For these AI cases, have you sourced your own internal talent? Are you hiring more data scientists and data engineers?

Saxena: It's all of the above. We've leveraged third-party help where we've needed to leverage third-party help. We've gone ahead and acquired some of those companies -- we bought a company called Brighterion which powers all of our fraud technology. We bought a company called NuData, which does behavioral biometrics on authentication technology. We bought a company called Applied Predictive Technologies, which does simulation for customers on commercial value propositions and pilots for retailers and hospitality companies. We've acquired companies and of course, we are hiring quite aggressively for our own internal talent on data science, as well.

Having more data can be axiomatic to having good AI, but there are challenges to doing good AI on small data. How do you manage that?
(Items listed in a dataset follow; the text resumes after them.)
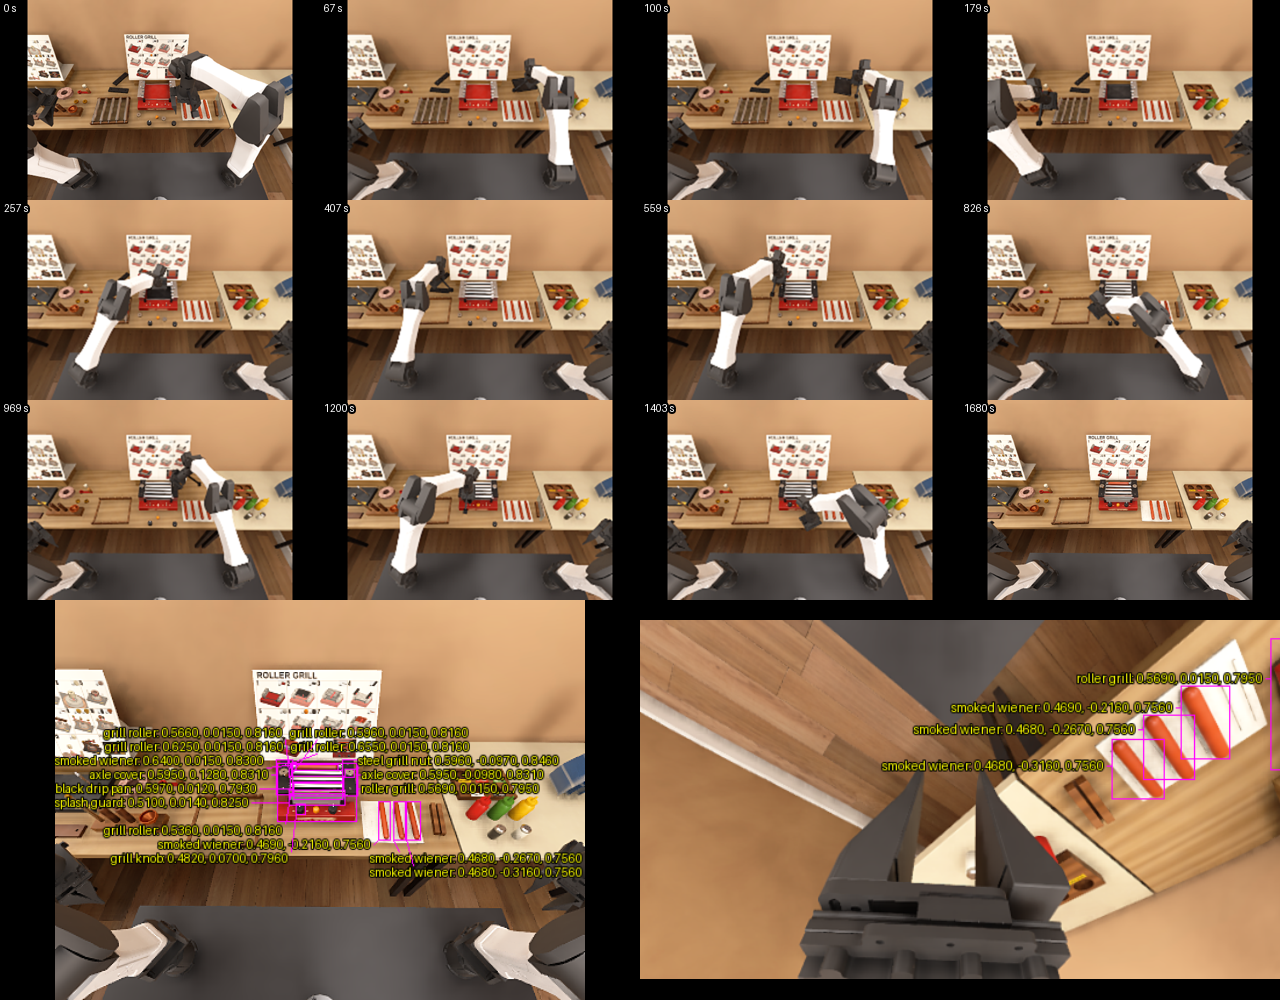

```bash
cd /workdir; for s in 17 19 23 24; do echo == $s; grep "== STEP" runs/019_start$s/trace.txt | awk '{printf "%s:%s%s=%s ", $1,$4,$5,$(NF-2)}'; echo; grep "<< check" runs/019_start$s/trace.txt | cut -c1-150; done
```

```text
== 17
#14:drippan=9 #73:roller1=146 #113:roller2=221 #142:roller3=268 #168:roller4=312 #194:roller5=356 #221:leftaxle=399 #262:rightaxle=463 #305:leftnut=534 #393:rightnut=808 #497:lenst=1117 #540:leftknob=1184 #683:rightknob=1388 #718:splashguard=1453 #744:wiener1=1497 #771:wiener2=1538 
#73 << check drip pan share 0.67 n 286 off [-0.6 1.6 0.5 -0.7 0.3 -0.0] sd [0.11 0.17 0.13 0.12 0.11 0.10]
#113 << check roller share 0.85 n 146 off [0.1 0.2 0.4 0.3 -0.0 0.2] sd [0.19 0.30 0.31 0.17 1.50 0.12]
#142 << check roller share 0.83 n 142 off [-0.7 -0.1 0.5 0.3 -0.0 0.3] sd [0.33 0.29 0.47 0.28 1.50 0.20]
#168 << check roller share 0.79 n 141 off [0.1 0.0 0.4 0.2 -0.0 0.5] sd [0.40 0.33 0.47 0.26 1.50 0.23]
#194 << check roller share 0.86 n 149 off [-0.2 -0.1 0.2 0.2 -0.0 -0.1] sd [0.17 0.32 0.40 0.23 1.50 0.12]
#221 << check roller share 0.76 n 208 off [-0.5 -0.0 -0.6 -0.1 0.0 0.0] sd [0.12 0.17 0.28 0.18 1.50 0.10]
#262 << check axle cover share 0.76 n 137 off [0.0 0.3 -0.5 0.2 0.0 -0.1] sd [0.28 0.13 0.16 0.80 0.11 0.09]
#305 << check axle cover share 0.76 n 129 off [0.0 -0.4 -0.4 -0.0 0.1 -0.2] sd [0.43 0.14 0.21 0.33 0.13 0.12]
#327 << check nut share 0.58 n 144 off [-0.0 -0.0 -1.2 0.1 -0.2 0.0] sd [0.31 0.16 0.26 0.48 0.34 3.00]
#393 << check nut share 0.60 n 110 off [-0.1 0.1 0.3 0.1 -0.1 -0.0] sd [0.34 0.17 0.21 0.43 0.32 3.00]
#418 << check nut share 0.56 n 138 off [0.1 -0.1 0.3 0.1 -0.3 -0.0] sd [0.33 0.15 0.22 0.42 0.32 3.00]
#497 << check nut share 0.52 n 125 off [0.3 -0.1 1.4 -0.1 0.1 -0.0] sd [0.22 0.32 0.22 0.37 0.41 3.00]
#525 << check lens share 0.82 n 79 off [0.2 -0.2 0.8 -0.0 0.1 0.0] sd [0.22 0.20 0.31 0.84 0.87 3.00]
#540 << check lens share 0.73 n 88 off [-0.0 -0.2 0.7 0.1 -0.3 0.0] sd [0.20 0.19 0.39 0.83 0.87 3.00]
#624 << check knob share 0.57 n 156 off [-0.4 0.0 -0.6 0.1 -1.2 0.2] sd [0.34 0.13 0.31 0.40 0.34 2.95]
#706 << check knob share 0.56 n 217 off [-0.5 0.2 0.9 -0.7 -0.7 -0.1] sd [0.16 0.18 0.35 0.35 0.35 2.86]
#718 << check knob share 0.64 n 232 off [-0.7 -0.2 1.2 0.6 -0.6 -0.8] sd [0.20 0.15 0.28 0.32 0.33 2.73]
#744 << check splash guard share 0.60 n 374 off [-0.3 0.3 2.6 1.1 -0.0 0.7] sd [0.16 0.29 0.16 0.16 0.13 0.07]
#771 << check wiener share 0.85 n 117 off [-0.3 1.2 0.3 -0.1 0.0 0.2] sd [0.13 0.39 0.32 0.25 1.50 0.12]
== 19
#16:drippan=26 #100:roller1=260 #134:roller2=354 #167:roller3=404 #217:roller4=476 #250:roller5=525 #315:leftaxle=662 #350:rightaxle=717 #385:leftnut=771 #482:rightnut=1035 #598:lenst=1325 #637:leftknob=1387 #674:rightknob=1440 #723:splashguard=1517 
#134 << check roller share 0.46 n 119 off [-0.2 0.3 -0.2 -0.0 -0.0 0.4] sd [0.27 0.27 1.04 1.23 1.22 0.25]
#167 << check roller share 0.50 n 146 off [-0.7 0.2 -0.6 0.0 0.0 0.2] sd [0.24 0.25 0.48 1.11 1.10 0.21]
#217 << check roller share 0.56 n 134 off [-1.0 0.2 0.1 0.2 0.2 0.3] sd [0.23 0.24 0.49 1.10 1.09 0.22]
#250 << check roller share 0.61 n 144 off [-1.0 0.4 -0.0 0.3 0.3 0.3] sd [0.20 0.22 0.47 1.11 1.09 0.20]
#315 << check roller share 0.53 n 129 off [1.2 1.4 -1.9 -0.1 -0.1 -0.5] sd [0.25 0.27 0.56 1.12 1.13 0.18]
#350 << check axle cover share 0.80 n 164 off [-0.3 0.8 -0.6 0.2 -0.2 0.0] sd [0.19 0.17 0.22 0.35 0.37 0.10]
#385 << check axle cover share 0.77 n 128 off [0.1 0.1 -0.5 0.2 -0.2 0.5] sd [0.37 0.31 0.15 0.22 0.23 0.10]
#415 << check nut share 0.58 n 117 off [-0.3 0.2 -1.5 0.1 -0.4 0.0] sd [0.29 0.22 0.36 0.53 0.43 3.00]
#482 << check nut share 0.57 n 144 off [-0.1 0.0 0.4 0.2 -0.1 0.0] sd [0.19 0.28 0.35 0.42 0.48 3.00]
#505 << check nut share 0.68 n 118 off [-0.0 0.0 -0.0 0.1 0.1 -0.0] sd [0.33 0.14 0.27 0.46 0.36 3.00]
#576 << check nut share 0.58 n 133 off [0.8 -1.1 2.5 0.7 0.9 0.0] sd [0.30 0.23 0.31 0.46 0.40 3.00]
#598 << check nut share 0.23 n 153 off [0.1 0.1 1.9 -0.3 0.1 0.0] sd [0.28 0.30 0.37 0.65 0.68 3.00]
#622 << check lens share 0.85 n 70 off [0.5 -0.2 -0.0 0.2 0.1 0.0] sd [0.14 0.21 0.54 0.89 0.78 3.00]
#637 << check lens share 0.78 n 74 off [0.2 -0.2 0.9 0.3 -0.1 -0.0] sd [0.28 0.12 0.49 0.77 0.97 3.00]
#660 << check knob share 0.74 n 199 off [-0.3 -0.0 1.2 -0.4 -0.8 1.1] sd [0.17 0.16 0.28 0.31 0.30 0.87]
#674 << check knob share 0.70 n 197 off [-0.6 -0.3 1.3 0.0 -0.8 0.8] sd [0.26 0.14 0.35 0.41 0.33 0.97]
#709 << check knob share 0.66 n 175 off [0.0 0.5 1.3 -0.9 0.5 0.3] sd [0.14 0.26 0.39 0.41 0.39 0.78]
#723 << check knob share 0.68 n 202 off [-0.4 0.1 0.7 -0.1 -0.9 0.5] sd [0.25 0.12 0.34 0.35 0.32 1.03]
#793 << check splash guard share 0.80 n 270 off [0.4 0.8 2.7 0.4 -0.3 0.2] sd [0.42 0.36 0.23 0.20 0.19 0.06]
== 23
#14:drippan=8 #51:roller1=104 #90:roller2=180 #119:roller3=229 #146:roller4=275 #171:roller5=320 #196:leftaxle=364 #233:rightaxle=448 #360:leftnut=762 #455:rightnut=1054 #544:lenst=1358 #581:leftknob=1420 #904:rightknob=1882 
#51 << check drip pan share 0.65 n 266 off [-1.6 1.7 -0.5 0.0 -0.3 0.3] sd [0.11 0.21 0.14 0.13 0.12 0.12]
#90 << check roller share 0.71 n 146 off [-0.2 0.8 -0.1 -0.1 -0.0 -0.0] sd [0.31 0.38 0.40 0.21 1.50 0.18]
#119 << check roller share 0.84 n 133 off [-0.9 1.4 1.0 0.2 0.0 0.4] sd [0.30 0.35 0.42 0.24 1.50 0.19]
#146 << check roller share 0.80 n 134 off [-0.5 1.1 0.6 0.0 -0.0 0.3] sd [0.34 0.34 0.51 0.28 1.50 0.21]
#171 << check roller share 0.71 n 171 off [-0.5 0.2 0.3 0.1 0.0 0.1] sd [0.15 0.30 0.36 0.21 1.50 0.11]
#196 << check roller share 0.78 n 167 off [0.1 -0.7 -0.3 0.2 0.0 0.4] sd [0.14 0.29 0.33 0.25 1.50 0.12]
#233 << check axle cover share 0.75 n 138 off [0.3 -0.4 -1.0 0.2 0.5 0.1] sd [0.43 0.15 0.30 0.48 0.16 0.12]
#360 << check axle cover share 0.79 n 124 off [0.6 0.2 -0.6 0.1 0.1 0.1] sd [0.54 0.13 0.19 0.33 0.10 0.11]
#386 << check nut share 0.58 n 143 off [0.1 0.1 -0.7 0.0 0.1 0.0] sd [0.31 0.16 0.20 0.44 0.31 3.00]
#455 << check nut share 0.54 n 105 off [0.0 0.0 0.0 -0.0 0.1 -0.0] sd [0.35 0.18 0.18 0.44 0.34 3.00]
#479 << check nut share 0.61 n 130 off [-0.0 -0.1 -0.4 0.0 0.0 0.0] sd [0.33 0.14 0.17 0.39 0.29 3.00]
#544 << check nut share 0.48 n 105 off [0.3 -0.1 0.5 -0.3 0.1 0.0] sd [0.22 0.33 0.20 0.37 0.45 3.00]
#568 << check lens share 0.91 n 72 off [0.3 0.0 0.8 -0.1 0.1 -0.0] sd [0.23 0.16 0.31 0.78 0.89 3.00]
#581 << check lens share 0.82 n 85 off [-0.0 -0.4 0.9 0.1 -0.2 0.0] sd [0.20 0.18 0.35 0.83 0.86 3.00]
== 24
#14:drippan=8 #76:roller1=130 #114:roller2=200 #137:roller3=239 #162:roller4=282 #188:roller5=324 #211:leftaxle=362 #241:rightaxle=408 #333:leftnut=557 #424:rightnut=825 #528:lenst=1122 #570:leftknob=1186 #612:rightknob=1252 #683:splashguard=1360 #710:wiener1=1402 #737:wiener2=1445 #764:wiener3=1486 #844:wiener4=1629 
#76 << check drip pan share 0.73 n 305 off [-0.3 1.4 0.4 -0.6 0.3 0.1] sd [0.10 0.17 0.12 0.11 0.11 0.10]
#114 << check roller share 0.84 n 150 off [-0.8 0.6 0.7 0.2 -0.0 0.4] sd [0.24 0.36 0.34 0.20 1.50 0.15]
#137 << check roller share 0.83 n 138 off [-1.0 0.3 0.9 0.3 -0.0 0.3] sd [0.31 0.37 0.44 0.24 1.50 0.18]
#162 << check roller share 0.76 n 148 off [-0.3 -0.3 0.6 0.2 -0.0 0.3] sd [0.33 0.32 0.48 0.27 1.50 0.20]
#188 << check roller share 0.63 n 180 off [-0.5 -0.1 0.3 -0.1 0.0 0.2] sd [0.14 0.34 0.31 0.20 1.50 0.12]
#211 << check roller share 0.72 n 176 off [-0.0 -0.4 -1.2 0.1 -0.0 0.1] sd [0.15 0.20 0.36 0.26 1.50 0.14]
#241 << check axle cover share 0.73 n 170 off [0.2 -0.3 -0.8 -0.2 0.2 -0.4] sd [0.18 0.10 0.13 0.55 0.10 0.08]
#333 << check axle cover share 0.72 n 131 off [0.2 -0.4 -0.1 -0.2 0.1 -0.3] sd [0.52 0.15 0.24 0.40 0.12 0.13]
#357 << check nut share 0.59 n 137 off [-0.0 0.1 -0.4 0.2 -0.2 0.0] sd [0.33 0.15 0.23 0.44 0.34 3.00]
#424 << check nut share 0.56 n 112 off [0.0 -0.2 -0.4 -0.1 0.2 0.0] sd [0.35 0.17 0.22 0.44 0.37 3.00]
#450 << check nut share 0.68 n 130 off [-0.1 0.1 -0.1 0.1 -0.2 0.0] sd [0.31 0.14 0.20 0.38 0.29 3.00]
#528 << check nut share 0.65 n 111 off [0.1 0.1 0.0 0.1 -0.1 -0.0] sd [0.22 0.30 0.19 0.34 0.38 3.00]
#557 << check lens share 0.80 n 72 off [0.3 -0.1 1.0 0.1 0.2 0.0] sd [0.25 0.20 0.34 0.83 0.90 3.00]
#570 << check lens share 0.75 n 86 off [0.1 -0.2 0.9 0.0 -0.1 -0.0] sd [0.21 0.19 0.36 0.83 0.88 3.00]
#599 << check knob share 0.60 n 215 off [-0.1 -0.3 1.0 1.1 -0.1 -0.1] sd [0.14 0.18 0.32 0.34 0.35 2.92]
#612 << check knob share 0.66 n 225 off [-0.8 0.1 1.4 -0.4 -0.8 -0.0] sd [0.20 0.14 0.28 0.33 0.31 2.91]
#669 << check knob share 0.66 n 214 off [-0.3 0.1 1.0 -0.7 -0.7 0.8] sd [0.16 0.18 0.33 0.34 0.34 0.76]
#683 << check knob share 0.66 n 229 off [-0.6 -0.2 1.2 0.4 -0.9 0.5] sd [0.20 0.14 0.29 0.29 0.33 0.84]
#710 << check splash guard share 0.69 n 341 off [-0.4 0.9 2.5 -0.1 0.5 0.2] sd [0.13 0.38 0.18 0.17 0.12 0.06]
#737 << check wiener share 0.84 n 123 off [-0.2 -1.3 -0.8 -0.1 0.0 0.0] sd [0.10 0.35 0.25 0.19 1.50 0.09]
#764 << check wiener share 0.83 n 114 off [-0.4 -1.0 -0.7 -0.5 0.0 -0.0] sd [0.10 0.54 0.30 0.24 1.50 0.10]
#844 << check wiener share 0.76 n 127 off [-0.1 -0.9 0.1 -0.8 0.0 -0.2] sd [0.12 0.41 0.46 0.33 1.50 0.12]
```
Saxena: I think having good data is axiomatic with good AI. You can have a lot of data at relatively lower levels of quality, which may lead you to completely wrong outcomes. If you think about bias inherent in data sets and the value of explainability, more data actually makes that harder. More data could pronounce and amplify bias, and more data could make explainability harder. So in my mind, I think there are certain problem sets and problem types where more data helps where outcomes are incontrovertible -- but if you are looking at AI for judgment type problems, I think good data is much more important than more data.